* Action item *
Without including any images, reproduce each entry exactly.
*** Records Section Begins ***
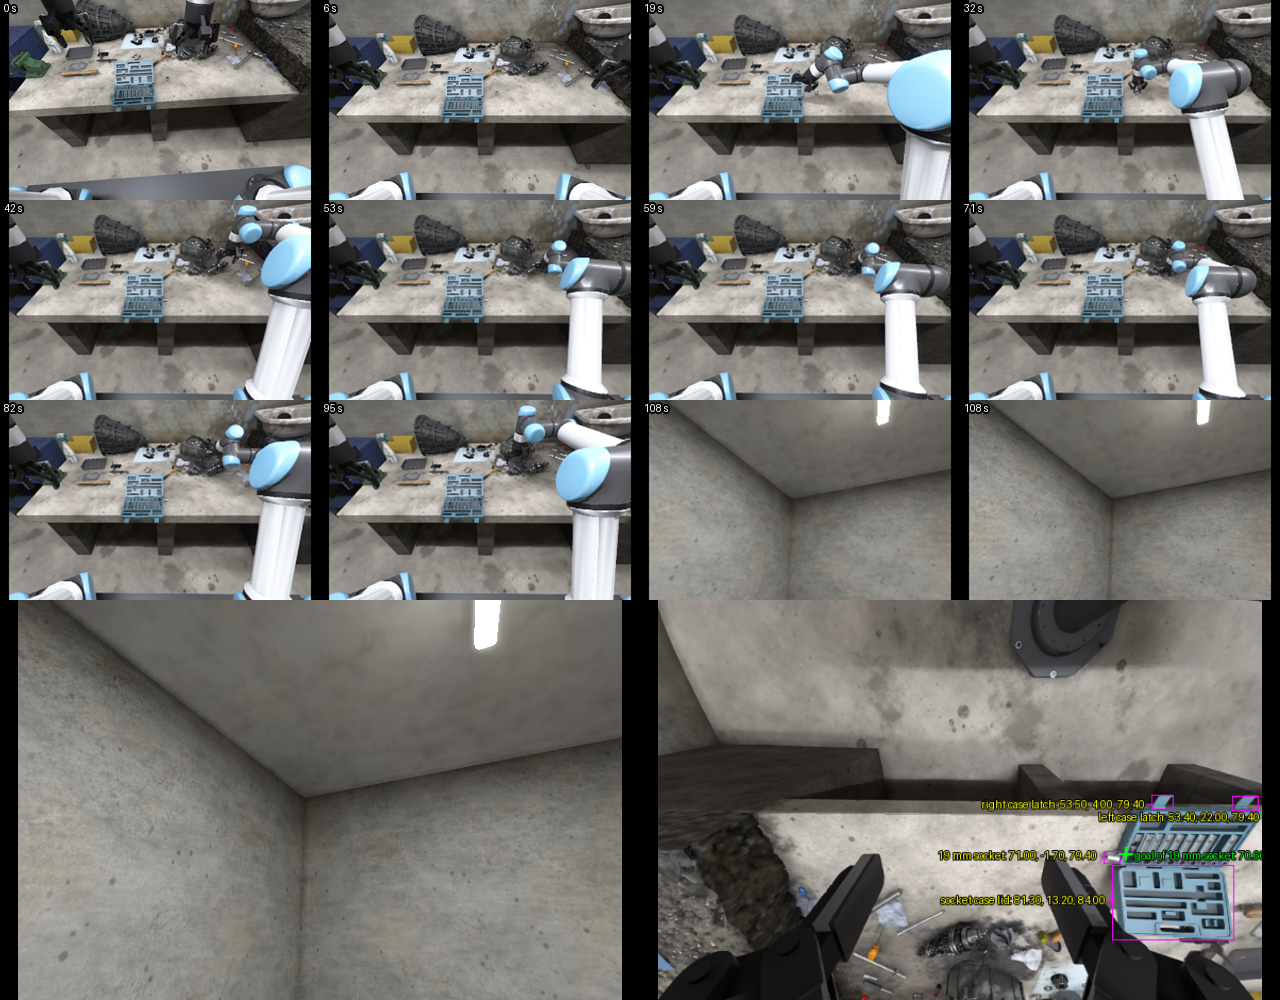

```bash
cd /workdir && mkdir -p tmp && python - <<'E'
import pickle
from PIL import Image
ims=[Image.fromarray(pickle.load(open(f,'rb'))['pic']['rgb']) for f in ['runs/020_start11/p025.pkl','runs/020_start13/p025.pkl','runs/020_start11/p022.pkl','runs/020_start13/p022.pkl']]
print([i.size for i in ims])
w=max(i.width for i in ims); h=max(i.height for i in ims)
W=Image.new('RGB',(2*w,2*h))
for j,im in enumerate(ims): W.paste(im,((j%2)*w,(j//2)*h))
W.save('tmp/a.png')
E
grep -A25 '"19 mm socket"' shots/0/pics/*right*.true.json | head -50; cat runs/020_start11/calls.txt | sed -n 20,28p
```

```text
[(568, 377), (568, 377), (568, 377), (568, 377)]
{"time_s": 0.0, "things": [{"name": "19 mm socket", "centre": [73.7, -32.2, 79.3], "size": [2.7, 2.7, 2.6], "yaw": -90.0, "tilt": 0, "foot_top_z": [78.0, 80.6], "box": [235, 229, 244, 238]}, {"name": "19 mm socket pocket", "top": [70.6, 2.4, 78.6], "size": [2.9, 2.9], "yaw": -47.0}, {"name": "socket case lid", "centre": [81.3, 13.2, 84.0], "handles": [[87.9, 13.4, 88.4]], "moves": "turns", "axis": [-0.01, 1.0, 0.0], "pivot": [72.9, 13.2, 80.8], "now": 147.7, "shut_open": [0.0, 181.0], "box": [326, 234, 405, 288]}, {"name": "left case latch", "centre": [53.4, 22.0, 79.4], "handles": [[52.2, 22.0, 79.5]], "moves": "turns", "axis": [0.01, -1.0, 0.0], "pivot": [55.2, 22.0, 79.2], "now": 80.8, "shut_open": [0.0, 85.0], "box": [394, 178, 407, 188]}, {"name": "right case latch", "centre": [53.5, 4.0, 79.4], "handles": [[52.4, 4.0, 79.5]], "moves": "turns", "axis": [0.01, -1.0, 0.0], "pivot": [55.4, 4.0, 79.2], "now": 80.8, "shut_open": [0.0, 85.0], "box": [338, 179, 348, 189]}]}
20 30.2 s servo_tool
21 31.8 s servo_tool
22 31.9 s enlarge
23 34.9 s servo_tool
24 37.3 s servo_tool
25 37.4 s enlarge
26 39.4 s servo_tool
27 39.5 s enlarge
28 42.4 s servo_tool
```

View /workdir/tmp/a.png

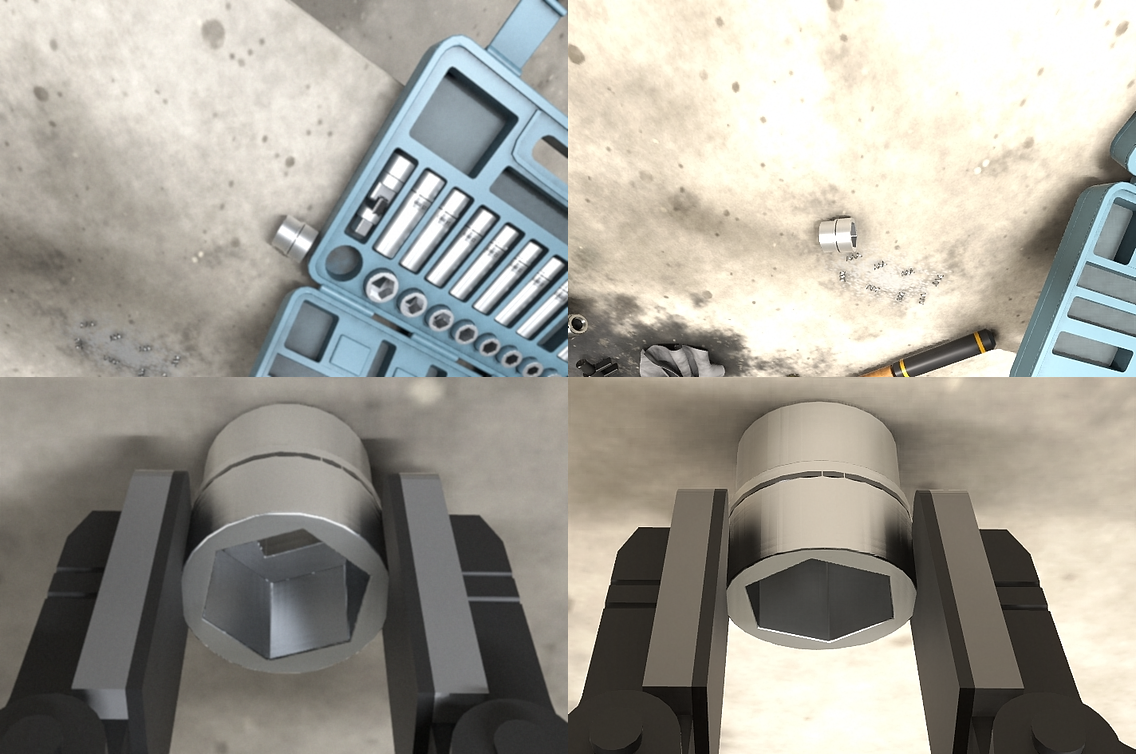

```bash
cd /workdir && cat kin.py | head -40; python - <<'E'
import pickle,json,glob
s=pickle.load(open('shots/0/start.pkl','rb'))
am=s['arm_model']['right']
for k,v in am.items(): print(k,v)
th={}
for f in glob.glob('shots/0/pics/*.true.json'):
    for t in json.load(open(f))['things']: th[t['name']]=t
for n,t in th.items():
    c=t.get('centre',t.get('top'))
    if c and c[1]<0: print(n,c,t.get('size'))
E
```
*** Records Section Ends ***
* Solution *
```bash
cd /workdir && mkdir -p tmp && python - <<'E'
import pickle
from PIL import Image
ims=[Image.fromarray(pickle.load(open(f,'rb'))['pic']['rgb']) for f in ['runs/020_start11/p025.pkl','runs/020_start13/p025.pkl','runs/020_start11/p022.pkl','runs/020_start13/p022.pkl']]
print([i.size for i in ims])
w=max(i.width for i in ims); h=max(i.height for i in ims)
W=Image.new('RGB',(2*w,2*h))
for j,im in enumerate(ims): W.paste(im,((j%2)*w,(j//2)*h))
W.save('tmp/a.png')
E
grep -A25 '"19 mm socket"' shots/0/pics/*right*.true.json | head -50; cat runs/020_start11/calls.txt | sed -n 20,28p
```

```text
[(568, 377), (568, 377), (568, 377), (568, 377)]
{"time_s": 0.0, "things": [{"name": "19 mm socket", "centre": [73.7, -32.2, 79.3], "size": [2.7, 2.7, 2.6], "yaw": -90.0, "tilt": 0, "foot_top_z": [78.0, 80.6], "box": [235, 229, 244, 238]}, {"name": "19 mm socket pocket", "top": [70.6, 2.4, 78.6], "size": [2.9, 2.9], "yaw": -47.0}, {"name": "socket case lid", "centre": [81.3, 13.2, 84.0], "handles": [[87.9, 13.4, 88.4]], "moves": "turns", "axis": [-0.01, 1.0, 0.0], "pivot": [72.9, 13.2, 80.8], "now": 147.7, "shut_open": [0.0, 181.0], "box": [326, 234, 405, 288]}, {"name": "left case latch", "centre": [53.4, 22.0, 79.4], "handles": [[52.2, 22.0, 79.5]], "moves": "turns", "axis": [0.01, -1.0, 0.0], "pivot": [55.2, 22.0, 79.2], "now": 80.8, "shut_open": [0.0, 85.0], "box": [394, 178, 407, 188]}, {"name": "right case latch", "centre": [53.5, 4.0, 79.4], "handles": [[52.4, 4.0, 79.5]], "moves": "turns", "axis": [0.01, -1.0, 0.0], "pivot": [55.4, 4.0, 79.2], "now": 80.8, "shut_open": [0.0, 85.0], "box": [338, 179, 348, 189]}]}
20 30.2 s servo_tool
21 31.8 s servo_tool
22 31.9 s enlarge
23 34.9 s servo_tool
24 37.3 s servo_tool
25 37.4 s enlarge
26 39.4 s servo_tool
27 39.5 s enlarge
28 42.4 s servo_tool
```

View /workdir/tmp/a.png


```bash
cd /workdir && cat kin.py | head -40; python - <<'E'
import pickle,json,glob
s=pickle.load(open('shots/0/start.pkl','rb'))
am=s['arm_model']['right']
for k,v in am.items(): print(k,v)
th={}
for f in glob.glob('shots/0/pics/*.true.json'):
    for t in json.load(open(f))['things']: th[t['name']]=t
for n,t in th.items():
    c=t.get('centre',t.get('top'))
    if c and c[1]<0: print(n,c,t.get('size'))
E
```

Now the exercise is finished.